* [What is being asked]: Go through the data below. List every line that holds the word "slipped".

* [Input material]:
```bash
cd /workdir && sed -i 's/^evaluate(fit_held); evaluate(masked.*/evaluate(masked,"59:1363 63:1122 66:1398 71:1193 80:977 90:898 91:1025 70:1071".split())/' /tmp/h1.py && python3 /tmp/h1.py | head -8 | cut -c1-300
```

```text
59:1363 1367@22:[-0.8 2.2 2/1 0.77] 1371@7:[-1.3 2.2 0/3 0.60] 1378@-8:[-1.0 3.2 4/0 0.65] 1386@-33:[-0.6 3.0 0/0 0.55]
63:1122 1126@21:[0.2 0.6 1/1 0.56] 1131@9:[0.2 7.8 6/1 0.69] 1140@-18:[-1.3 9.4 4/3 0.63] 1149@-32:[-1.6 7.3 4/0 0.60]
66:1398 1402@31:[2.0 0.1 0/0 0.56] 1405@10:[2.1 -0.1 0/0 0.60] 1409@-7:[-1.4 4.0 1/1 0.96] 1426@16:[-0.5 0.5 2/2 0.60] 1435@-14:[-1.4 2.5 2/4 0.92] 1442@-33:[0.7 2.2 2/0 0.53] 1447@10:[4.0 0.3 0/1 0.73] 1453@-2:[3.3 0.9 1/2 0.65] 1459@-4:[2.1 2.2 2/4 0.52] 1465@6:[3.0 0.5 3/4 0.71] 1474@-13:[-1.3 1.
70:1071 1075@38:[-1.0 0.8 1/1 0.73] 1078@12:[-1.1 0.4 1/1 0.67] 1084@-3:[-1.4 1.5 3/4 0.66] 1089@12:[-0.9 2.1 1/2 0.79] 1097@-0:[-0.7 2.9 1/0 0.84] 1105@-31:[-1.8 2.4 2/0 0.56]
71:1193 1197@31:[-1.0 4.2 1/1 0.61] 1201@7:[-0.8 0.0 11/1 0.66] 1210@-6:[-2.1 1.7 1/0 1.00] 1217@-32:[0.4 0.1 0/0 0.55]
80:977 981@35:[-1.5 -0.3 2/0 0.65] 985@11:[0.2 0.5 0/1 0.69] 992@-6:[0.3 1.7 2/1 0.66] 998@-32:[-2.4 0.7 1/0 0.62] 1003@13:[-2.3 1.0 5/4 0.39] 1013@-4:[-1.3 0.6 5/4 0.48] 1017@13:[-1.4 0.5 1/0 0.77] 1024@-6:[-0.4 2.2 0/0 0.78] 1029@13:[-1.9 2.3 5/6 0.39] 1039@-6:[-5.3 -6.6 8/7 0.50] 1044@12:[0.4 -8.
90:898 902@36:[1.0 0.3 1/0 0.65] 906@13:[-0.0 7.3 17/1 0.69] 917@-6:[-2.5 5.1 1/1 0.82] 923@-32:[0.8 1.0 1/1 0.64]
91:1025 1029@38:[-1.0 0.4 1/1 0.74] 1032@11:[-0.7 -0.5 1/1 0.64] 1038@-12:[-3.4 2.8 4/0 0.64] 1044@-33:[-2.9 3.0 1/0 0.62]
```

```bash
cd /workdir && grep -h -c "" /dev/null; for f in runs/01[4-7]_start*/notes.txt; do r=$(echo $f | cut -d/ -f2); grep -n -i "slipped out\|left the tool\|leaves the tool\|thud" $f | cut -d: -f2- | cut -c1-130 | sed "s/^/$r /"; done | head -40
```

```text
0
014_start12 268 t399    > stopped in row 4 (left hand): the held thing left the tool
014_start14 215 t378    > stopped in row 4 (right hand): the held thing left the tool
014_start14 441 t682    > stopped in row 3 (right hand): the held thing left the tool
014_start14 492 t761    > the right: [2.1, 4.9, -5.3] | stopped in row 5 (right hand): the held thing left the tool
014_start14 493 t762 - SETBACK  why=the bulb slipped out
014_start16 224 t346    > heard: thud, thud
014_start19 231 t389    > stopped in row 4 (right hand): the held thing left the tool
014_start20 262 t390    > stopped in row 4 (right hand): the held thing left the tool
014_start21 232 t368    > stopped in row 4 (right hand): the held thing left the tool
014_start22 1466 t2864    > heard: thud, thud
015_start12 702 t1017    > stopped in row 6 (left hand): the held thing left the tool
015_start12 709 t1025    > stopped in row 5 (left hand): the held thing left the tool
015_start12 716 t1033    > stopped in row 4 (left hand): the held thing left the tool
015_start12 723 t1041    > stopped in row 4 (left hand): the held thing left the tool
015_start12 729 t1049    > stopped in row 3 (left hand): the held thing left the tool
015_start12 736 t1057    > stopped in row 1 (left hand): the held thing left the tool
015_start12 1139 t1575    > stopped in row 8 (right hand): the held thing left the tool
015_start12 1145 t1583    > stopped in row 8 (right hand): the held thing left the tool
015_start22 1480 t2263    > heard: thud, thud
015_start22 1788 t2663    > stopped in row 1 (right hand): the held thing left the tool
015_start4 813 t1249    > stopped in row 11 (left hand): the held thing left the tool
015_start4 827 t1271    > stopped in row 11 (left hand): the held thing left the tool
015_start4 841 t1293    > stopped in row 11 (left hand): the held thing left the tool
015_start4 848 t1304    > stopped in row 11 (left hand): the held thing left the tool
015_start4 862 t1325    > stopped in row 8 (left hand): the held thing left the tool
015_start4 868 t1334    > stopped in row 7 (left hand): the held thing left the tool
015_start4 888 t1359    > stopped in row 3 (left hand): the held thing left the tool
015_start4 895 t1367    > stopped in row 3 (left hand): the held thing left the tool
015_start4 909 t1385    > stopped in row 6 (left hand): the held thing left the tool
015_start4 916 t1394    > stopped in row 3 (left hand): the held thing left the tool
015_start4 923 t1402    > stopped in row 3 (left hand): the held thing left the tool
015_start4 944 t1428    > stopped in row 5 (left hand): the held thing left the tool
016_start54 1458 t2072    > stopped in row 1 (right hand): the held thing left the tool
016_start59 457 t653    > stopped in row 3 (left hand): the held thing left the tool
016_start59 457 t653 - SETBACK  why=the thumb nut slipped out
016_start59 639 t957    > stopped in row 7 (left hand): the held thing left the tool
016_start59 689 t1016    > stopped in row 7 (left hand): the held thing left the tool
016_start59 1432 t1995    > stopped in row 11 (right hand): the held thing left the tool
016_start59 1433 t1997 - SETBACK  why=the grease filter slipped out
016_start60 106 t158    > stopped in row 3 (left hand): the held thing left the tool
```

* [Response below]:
cd /workdir && grep -h -c "" /dev/null; for f in runs/01[4-7]_start*/notes.txt; do r=$(echo $f | cut -d/ -f2); grep -n -i "slipped out\|left the tool\|leaves the tool\|thud" $f | cut -d: -f2- | cut -c1-130 | sed "s/^/$r /"; done | head -40
014_start14 493 t762 - SETBACK  why=the bulb slipped out
016_start59 457 t653 - SETBACK  why=the thumb nut slipped out
016_start59 1433 t1997 - SETBACK  why=the grease filter slipped out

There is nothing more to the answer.